While the U.S. leads the world in electric vehicle sales by a wide margin, the market share for alternative-fuel cars remains puny (less than 1%) on this side of the Atlantic. Things are different in Europe, which is why a new concept in EV marketing could catch fire abroad. Autoblog Green reports an EVEN store has made its way to the largest mall in Iceland. In effect, it is a Tesla store concept without limiting the selection to a single auto brand or model.
Wider EV selection
According to Autoblog, longtime EV enthusiast Gisli Gislason opened the first of the showrooms in Iceland’s biggest shopping destination. EVEN features the Nissan Leaf, Kia Soul EV, Tesla Model S, Tesla Model X, the Renault ZOE, and the Nissan e-NV200. Aside from the Model X, which has yet to make it to production, visitors to Gislason’s store have access to several of the world’s top-selling green cars in a single place.

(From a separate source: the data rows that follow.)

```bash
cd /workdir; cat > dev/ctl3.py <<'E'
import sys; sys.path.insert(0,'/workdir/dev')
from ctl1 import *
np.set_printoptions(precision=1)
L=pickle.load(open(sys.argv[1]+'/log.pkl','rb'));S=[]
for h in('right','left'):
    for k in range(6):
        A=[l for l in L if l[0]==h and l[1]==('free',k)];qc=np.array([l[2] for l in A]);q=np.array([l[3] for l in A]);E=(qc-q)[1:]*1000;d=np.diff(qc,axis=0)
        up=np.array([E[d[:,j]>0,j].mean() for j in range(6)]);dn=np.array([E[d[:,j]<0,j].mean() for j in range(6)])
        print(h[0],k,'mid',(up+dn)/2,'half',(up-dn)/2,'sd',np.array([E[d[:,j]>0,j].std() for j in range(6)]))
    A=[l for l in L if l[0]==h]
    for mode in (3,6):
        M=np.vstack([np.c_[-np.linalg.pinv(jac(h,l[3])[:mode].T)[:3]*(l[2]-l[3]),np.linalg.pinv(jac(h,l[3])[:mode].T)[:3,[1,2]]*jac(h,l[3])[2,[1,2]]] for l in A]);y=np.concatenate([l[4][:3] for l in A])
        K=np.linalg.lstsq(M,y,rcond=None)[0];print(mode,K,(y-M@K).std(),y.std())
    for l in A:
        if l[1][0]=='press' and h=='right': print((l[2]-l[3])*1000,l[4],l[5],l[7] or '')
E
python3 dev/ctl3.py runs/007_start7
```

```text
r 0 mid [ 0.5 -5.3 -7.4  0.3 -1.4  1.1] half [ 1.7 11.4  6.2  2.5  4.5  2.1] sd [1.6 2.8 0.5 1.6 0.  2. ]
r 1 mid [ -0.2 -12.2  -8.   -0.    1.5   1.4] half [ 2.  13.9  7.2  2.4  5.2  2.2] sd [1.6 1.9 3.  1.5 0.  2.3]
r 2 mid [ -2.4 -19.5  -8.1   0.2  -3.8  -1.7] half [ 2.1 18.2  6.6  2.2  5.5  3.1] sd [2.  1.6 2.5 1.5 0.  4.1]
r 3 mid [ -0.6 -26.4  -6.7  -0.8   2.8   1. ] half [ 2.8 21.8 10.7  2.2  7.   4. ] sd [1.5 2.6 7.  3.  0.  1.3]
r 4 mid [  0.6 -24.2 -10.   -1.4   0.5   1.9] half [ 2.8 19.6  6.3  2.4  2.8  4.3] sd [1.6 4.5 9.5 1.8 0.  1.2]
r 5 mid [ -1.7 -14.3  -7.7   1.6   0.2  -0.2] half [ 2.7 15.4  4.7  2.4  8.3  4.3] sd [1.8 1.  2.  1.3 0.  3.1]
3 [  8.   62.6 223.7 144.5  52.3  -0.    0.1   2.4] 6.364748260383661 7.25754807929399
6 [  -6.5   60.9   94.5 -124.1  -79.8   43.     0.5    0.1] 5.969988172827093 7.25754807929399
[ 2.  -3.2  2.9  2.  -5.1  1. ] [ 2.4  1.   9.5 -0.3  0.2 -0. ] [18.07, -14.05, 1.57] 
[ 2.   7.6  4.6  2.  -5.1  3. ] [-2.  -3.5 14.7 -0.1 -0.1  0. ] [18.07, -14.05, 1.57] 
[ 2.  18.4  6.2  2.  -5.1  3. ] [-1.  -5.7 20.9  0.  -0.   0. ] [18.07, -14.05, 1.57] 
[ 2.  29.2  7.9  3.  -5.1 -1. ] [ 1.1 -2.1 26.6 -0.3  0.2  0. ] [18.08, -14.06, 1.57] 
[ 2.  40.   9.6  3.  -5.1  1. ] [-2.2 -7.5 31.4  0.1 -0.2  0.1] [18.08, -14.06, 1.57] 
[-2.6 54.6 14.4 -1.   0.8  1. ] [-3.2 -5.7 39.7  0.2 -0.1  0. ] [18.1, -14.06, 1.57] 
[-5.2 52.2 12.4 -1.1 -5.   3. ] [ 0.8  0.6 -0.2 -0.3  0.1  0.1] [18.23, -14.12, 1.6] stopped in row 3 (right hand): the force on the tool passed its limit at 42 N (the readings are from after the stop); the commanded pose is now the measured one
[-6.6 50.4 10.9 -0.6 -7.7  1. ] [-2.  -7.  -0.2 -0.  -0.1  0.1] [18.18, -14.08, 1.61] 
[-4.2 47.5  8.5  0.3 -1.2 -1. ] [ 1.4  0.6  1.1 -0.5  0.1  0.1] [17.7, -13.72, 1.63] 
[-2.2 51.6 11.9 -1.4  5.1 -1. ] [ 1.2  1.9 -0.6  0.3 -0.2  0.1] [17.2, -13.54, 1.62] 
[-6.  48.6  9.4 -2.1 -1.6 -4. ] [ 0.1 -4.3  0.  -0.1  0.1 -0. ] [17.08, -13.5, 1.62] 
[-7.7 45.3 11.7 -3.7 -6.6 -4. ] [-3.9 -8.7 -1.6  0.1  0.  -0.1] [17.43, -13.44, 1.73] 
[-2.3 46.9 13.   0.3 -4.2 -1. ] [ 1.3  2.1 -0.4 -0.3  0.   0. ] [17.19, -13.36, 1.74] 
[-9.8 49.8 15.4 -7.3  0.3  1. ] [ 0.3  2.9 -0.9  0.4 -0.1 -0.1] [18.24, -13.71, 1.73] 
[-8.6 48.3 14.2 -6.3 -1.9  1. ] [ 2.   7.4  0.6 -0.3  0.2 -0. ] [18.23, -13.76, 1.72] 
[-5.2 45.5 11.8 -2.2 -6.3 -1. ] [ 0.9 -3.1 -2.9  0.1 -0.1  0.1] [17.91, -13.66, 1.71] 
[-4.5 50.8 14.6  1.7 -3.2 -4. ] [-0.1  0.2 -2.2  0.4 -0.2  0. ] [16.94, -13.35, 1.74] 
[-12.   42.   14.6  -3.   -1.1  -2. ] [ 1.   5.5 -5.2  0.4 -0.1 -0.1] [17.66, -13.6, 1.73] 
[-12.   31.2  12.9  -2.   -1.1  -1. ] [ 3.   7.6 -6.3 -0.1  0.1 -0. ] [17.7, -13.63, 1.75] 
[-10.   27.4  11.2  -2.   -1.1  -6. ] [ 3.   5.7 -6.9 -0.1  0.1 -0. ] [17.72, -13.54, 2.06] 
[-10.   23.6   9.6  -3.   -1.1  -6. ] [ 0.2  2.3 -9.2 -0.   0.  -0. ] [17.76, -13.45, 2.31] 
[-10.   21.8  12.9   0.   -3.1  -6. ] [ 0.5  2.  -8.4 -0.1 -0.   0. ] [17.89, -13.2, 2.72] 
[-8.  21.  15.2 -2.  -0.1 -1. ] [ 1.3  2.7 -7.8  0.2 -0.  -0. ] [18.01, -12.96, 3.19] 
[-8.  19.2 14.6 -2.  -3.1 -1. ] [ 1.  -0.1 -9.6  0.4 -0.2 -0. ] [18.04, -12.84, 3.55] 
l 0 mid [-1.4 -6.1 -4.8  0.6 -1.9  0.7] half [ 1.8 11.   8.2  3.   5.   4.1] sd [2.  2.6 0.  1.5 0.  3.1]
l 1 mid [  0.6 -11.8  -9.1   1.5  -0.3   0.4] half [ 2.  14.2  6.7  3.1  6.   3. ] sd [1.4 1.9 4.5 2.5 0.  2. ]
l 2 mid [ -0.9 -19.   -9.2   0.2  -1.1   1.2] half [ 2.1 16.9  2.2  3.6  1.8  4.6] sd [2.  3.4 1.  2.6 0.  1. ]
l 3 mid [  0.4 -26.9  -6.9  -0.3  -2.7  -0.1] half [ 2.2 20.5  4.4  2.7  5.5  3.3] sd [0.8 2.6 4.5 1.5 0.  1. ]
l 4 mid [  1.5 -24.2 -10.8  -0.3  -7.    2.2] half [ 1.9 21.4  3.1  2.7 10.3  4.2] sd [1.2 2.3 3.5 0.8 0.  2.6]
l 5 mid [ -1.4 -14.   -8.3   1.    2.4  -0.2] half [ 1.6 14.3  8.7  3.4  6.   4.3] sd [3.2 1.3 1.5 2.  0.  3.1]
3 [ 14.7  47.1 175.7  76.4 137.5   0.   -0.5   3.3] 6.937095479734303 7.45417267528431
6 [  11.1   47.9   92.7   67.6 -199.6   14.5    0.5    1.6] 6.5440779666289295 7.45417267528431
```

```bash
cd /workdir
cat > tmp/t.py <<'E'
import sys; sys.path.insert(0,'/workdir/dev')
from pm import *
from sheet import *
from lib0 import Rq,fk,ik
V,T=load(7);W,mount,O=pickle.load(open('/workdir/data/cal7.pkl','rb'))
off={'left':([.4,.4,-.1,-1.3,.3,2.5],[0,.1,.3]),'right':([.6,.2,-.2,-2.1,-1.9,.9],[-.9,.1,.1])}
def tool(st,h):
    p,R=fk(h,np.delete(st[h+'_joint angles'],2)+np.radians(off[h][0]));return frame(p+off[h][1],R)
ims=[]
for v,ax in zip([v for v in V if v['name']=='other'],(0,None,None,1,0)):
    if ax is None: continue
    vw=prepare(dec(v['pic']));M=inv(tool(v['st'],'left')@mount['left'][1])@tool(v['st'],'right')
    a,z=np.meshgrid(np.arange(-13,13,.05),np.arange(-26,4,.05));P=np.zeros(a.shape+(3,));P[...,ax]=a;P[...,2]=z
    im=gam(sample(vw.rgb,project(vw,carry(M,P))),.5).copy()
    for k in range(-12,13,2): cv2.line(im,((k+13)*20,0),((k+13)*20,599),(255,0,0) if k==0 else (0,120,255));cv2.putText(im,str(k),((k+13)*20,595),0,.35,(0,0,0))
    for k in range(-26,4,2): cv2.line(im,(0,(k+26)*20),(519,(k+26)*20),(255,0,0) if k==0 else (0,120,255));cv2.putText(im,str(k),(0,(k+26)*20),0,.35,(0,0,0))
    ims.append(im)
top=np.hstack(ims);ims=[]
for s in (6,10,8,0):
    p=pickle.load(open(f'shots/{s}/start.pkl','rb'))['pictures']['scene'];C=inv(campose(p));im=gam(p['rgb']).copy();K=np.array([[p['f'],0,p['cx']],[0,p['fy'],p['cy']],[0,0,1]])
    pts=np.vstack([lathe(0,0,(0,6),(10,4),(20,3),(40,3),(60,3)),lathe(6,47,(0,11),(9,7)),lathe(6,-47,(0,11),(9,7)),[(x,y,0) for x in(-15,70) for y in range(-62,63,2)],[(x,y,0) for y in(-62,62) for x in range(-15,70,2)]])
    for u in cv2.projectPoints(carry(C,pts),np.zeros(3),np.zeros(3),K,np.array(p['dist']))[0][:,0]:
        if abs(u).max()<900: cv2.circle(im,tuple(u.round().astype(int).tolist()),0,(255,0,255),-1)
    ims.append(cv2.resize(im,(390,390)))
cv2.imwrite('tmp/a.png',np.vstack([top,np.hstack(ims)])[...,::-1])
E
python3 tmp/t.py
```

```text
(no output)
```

The concept may be similar to Tesla’s approach, but the option to see four other EVs from the segment’s top manufacturers separates the store from anything you might find in the U.S. Even when automakers have joined forces to improve the prospects for electric vehicles, sales remain limited to a single brand or family of brands. While you can find a Tesla store shopping along Santa Monica’s 3rd Street Promenade, you can’t settle for a more affordable Nissan EV after you size up a Model S.
In Gislason’s system of marketing and selling green vehicles, these lines between automakers are nonexistent. Electric vehicles are the only constant.
The EU’s different EV market
A glance at the EV market share in European Union countries explains why EVEN stores could work. Iceland, third in electric vehicle market share in recent years, trails only the Netherlands (4% in 2014) and Norway (14% in 2014) in electric vehicle adoption, Hybridcars.com reports.
France, Sweden, Switzerland, and Germany join these EU companies at the top of the pack in green car market share. Gislason plans to tap into that market if EVEN works in Iceland. According to AutoblogGreen, the entrepreneur hopes to open as many as 250 stores in the region. European countries face fewer problems in the road to EV adoption than the United States does, so the timing and location of the first EVEN store are both right.
As for the concept on U.S. shores, we have seen how automakers have agreed to jointly invest in infrastructure. Would General Motors and Ford join Tesla and the Renault-Nissan Alliance in boosting electric vehicles? In addition to regulatory hurdles the concept would face, such cooperation seems like a long shot.